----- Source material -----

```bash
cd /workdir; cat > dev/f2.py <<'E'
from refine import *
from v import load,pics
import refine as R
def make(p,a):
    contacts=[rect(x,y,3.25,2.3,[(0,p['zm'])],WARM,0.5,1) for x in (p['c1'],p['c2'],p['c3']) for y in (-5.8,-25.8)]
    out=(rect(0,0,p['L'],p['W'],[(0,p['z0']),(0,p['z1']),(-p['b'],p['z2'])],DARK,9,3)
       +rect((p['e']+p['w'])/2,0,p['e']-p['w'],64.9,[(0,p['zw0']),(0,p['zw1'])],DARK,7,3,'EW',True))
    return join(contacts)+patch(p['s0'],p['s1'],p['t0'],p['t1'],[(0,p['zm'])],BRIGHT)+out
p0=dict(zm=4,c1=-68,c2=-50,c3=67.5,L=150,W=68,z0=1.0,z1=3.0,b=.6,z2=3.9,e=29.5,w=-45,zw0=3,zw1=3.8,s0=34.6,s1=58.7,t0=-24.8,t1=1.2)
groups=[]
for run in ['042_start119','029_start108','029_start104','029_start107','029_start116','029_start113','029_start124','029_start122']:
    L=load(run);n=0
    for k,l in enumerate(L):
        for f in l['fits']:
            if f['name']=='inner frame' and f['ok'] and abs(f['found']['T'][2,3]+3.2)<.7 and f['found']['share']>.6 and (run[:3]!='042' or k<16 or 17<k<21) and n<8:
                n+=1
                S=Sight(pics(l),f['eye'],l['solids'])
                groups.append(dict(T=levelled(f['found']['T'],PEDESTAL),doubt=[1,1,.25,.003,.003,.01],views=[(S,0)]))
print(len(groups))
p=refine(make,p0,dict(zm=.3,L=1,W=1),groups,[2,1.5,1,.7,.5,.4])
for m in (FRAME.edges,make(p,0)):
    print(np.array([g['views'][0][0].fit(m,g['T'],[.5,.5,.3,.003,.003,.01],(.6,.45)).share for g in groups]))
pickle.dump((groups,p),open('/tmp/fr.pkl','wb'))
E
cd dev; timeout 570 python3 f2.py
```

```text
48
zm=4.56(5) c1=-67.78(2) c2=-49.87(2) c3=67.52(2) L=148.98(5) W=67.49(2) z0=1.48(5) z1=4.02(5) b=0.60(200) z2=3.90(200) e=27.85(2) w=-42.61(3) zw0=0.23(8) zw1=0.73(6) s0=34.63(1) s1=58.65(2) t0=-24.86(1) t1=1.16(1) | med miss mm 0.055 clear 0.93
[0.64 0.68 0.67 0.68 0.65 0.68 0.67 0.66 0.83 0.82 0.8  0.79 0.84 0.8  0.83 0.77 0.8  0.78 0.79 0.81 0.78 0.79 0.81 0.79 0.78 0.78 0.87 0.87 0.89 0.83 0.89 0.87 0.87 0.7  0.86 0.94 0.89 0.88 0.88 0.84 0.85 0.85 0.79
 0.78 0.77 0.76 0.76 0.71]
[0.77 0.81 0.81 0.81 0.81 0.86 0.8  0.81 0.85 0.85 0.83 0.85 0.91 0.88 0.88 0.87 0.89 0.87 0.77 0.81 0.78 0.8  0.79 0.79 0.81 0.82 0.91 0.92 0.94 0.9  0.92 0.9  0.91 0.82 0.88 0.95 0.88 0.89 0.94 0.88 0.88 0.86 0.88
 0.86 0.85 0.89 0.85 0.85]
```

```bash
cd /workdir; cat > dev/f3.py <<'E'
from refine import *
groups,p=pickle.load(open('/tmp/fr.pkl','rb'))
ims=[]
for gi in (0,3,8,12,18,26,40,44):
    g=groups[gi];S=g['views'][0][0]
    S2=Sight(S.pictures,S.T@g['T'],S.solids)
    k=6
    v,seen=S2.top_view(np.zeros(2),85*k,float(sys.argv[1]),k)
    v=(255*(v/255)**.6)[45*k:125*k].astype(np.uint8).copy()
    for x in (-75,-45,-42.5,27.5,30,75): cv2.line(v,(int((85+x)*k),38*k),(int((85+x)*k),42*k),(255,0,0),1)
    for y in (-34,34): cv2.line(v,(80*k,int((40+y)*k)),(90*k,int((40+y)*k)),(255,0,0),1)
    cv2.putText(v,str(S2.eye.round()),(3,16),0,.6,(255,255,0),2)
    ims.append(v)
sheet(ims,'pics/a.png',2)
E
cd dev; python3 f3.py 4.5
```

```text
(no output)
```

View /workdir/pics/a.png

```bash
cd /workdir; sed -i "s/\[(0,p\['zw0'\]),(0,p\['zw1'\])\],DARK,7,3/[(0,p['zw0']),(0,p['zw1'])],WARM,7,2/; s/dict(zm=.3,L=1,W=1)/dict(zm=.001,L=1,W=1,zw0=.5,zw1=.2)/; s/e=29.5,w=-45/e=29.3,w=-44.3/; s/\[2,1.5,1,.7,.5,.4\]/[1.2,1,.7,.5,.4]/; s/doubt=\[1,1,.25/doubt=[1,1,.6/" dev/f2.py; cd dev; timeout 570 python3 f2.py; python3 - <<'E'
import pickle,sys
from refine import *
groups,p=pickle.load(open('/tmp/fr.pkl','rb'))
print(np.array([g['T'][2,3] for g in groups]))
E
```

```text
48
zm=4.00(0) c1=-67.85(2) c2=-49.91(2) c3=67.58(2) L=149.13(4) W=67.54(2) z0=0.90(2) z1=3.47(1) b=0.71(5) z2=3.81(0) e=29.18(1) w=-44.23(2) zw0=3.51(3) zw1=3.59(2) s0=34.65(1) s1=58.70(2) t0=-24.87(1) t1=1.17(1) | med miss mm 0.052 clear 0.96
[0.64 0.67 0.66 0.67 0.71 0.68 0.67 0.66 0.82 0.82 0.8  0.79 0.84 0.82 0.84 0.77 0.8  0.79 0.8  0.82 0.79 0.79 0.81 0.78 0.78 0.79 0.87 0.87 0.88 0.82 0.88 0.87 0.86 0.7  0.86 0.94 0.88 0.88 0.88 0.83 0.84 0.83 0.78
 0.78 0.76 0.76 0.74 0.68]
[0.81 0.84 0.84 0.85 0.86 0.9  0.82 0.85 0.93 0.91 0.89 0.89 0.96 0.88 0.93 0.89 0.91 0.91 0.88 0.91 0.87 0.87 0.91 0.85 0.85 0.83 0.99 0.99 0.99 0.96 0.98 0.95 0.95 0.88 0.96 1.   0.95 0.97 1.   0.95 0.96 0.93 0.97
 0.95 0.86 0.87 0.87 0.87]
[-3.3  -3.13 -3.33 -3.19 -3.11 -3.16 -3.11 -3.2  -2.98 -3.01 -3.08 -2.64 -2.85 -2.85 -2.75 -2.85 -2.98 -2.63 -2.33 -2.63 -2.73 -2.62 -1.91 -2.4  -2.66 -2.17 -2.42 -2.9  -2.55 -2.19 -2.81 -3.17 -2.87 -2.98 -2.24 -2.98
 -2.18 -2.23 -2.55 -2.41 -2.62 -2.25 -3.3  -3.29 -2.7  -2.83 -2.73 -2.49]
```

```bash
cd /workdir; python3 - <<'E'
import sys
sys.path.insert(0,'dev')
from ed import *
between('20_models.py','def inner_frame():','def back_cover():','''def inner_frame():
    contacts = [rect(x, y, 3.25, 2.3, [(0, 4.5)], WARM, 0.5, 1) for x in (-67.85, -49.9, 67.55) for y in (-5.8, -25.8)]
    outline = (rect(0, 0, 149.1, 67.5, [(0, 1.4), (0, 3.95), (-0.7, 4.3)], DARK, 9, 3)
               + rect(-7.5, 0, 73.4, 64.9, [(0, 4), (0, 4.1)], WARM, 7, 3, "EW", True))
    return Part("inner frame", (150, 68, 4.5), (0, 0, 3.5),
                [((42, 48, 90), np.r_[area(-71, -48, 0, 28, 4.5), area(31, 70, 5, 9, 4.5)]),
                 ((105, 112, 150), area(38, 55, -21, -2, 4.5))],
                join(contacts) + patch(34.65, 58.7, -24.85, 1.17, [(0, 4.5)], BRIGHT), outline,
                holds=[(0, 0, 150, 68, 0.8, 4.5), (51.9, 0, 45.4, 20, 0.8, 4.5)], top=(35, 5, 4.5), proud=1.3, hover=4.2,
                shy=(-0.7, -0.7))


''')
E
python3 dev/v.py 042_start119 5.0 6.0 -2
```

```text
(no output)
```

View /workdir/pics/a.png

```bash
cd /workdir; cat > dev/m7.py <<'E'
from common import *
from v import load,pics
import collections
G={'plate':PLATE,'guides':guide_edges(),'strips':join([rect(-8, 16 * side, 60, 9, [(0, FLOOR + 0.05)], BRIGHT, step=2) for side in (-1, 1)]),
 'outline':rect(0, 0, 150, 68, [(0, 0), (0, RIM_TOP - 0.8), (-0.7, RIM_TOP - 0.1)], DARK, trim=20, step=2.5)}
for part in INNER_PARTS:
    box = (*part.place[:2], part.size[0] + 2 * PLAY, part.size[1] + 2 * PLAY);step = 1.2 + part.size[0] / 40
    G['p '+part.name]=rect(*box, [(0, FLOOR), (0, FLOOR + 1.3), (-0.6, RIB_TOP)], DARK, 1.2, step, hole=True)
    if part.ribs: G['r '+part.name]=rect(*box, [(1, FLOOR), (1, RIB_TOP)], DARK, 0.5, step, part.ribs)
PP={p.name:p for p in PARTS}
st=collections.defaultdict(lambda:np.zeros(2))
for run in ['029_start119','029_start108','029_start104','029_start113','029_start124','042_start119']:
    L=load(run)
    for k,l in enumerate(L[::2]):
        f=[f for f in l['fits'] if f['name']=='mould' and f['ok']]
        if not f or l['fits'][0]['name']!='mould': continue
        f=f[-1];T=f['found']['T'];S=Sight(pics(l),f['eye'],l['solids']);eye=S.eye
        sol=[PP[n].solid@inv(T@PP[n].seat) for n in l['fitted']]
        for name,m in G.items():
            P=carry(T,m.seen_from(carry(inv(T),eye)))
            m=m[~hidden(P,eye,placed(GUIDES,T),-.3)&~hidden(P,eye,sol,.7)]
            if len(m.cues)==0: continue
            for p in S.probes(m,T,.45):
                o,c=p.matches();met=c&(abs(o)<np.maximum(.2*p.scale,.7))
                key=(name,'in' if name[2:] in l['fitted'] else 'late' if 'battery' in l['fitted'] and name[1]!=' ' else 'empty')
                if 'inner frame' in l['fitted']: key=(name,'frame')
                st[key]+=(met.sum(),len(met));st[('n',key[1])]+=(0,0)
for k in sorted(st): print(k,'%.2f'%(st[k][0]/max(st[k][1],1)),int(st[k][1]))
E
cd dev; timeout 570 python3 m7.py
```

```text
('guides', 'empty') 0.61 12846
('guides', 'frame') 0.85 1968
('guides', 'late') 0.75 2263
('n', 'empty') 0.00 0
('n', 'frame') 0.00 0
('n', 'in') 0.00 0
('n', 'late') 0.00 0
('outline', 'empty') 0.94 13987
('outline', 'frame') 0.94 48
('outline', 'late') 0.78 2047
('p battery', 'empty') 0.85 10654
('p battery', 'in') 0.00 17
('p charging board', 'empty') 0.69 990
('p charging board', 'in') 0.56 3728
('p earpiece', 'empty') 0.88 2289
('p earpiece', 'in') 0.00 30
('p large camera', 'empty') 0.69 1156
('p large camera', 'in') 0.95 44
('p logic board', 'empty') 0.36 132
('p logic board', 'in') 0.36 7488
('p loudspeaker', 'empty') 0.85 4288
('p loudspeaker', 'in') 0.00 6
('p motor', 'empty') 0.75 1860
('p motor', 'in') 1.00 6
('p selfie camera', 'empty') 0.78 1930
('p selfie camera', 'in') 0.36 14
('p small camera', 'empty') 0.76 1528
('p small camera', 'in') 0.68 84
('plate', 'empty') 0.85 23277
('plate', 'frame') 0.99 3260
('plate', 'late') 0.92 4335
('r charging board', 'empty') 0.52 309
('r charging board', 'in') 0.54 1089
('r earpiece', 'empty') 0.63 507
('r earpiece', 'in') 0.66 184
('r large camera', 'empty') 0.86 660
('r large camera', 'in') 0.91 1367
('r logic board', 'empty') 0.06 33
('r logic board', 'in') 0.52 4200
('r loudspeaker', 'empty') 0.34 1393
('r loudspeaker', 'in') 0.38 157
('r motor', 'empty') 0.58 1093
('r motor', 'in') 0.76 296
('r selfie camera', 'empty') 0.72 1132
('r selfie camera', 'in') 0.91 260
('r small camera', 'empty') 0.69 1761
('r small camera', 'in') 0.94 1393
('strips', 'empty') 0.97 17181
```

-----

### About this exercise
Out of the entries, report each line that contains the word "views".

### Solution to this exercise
                groups.append(dict(T=levelled(f['found']['T'],PEDESTAL),doubt=[1,1,.25,.003,.003,.01],views=[(S,0)]))
    print(np.array([g['views'][0][0].fit(m,g['T'],[.5,.5,.3,.003,.003,.01],(.6,.45)).share for g in groups]))
    g=groups[gi];S=g['views'][0][0]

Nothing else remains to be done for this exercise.